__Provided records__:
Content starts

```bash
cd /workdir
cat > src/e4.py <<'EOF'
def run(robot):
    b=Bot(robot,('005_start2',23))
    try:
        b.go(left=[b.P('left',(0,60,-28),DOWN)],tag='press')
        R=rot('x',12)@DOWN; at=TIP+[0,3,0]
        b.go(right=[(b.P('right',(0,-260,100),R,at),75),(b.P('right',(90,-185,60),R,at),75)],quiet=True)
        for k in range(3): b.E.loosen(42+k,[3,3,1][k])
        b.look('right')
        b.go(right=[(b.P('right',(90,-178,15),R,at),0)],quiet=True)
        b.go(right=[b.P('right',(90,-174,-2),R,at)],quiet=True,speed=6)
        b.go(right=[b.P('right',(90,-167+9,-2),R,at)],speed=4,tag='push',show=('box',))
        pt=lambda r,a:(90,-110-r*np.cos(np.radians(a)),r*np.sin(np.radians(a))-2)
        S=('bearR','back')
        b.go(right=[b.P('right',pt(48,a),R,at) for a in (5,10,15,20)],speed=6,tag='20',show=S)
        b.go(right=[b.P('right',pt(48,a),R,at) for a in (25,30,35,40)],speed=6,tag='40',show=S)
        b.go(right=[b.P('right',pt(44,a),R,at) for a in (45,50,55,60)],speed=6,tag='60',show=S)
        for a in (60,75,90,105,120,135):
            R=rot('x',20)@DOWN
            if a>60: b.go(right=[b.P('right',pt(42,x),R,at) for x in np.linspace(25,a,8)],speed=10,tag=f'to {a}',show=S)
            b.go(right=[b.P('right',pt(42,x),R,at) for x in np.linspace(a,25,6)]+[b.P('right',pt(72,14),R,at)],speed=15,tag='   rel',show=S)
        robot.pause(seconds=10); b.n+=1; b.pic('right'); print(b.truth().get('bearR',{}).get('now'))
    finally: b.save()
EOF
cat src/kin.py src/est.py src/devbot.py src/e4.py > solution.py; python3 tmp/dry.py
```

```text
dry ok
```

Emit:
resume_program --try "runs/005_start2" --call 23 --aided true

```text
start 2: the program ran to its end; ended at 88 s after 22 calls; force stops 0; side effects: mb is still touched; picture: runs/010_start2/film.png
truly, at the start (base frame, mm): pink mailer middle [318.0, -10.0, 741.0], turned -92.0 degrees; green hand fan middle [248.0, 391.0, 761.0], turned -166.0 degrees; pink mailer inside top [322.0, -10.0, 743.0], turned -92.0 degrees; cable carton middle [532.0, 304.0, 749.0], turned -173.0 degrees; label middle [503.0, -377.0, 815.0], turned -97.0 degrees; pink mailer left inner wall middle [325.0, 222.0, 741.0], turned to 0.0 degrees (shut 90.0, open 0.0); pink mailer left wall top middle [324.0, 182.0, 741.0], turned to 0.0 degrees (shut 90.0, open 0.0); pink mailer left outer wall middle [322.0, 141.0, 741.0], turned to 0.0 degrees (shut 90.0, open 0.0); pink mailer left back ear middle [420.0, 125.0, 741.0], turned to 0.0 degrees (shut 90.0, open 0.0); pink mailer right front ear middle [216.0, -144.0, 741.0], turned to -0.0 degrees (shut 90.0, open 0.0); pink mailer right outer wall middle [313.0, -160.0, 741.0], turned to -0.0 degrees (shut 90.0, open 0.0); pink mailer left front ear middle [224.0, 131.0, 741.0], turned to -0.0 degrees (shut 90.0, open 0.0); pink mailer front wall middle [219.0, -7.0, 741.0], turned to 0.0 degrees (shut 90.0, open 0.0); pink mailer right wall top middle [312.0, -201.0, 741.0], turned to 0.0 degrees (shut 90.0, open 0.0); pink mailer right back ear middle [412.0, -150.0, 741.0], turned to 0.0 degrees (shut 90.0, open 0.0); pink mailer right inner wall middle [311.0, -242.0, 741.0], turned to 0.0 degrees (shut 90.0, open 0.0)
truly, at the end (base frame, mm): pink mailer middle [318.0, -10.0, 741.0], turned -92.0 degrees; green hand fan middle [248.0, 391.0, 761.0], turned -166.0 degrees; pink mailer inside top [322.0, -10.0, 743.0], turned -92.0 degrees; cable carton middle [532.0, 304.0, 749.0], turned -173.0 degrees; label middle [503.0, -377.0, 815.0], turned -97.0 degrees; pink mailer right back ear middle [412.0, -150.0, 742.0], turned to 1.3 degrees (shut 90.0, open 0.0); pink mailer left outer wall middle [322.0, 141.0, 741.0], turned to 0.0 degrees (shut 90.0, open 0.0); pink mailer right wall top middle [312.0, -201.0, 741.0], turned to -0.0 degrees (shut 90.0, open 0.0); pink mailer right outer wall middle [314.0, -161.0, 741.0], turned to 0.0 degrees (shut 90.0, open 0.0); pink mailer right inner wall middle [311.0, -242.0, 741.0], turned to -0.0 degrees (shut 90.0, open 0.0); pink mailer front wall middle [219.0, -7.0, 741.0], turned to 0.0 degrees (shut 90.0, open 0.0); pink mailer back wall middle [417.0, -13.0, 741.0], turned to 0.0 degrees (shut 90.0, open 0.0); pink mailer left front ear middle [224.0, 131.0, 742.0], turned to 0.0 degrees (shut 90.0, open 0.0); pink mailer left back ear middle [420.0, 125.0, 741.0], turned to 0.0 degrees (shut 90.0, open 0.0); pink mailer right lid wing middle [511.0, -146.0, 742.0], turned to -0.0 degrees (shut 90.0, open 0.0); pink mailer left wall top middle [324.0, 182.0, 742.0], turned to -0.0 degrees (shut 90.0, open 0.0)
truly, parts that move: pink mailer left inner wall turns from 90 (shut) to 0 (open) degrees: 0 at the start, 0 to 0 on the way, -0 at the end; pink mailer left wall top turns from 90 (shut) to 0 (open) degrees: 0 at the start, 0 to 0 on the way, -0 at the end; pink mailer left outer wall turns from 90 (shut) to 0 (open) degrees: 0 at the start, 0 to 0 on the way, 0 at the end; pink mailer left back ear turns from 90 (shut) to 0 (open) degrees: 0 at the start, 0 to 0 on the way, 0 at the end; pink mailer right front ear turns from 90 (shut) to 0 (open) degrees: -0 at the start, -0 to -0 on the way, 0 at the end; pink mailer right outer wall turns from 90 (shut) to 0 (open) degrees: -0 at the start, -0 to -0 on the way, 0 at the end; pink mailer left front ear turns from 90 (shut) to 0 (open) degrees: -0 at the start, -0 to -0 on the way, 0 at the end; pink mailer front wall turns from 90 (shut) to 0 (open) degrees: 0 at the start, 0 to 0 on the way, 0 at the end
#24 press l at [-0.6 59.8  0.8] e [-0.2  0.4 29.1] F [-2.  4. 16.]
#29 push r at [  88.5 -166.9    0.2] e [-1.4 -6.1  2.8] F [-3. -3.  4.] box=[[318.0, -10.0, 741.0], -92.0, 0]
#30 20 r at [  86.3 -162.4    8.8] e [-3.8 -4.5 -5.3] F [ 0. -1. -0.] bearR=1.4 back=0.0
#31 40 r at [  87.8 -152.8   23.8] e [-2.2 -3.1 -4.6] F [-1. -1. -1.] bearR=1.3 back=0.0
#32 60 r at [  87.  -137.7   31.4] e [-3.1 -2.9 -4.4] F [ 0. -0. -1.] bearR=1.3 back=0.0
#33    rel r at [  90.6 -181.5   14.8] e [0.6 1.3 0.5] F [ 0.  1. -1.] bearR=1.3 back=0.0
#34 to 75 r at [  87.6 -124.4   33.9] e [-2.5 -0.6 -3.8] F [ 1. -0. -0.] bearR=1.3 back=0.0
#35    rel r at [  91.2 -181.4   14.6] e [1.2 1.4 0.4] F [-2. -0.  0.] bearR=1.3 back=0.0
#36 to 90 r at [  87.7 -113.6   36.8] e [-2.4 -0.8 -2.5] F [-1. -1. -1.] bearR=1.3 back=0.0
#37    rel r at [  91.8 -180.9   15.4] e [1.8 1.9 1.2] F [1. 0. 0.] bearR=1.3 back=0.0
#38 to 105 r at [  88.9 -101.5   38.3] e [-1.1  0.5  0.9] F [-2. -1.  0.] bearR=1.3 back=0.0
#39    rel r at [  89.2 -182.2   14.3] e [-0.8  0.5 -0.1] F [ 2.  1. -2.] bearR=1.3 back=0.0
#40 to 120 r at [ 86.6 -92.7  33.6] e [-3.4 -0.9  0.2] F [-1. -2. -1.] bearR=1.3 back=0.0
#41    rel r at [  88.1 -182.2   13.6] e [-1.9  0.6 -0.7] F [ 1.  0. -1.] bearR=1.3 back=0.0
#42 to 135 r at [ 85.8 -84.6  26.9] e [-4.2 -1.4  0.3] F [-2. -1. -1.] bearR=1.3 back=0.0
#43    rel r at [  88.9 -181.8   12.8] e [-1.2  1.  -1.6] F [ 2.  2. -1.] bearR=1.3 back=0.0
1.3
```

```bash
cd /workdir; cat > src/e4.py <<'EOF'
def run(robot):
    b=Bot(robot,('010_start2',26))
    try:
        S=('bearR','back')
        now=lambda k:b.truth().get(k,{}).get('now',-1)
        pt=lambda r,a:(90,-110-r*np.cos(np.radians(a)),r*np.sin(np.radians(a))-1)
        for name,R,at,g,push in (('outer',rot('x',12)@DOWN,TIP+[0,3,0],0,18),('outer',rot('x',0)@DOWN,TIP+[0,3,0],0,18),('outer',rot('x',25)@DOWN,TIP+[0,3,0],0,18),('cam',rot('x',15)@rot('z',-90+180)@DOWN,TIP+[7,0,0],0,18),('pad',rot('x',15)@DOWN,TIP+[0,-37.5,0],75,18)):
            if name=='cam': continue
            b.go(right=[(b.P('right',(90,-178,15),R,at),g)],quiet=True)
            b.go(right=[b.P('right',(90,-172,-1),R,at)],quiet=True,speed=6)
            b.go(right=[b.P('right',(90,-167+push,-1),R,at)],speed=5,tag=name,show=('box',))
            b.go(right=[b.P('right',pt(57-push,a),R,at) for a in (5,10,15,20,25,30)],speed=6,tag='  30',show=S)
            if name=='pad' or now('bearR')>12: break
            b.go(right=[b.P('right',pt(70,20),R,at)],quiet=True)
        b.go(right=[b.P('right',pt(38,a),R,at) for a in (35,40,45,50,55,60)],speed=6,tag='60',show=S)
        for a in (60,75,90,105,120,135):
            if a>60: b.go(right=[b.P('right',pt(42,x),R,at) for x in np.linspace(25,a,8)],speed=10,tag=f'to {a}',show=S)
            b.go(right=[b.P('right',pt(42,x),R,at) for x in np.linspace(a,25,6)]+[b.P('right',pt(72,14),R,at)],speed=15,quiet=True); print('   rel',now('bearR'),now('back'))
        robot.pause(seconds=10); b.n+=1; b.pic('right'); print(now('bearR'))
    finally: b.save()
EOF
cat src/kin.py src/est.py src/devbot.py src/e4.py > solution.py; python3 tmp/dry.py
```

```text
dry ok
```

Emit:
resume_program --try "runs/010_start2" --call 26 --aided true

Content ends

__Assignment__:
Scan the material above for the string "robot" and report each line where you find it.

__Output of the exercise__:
def run(robot):
    b=Bot(robot,('005_start2',23))
        robot.pause(seconds=10); b.n+=1; b.pic('right'); print(b.truth().get('bearR',{}).get('now'))
def run(robot):
    b=Bot(robot,('010_start2',26))
        robot.pause(seconds=10); b.n+=1; b.pic('right'); print(now('bearR'))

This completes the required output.